De betreffende villa met de ”schuilkelders”

Op een nacht toen wij in de kelder sliepen werd ik wakker door schietende geweren vlak boven mijn hoofd. De kelder was erg hoog en er zat een klein raampje bovenin met tralies daarvoor. Het gevecht speelde zich op enkele meters van mijn vandaan af!

Uiteindelijk zaten vanaf oktober tot eind februari in de kelder van de villa. Toen wij in April bevrijd werden konden wij pas in Juni weer naar ons eigen huis terug, tot die tijd was het nog steeds niet veilig om terug te gaan.

Bij thuiskomst bleek ons huis te zijn gebruikt door de Canadezen.

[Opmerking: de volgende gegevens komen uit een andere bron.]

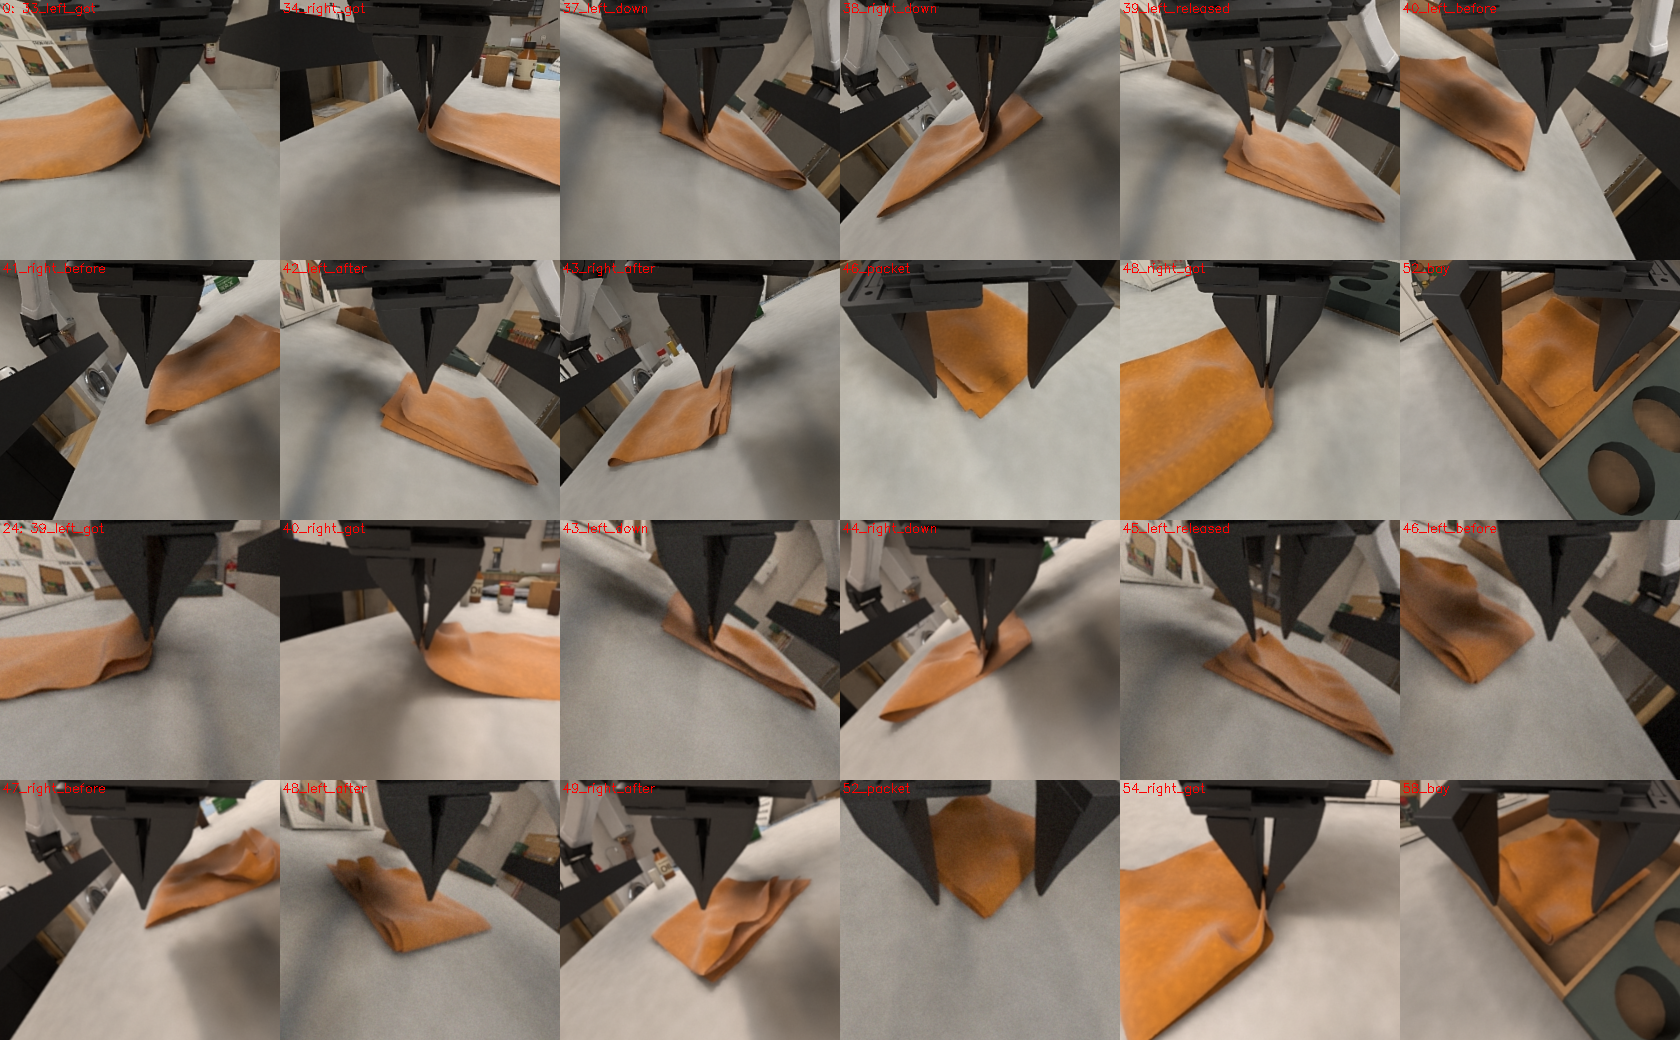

Ze hadden er een enorme troep van gemaakt. Alles stond open, de kasten waren leeggehaald en ze hadden zelfs hun behoeften op mijn bed gedaan!’

De Canadezen bleken onderdeel te zijn van de Polar Bear division. Deze Canadese Divisie speelde een humanitaire rol in de laatste weken van de oorlog door het broodnodige voedsel te brengen voor de hongerige bevolking van Nederland. De tol voor deze divisie was hoog. In de 11 maanden van de strijd in 1944-1945, leed de Polar Bear division een verlies van 11.000 man.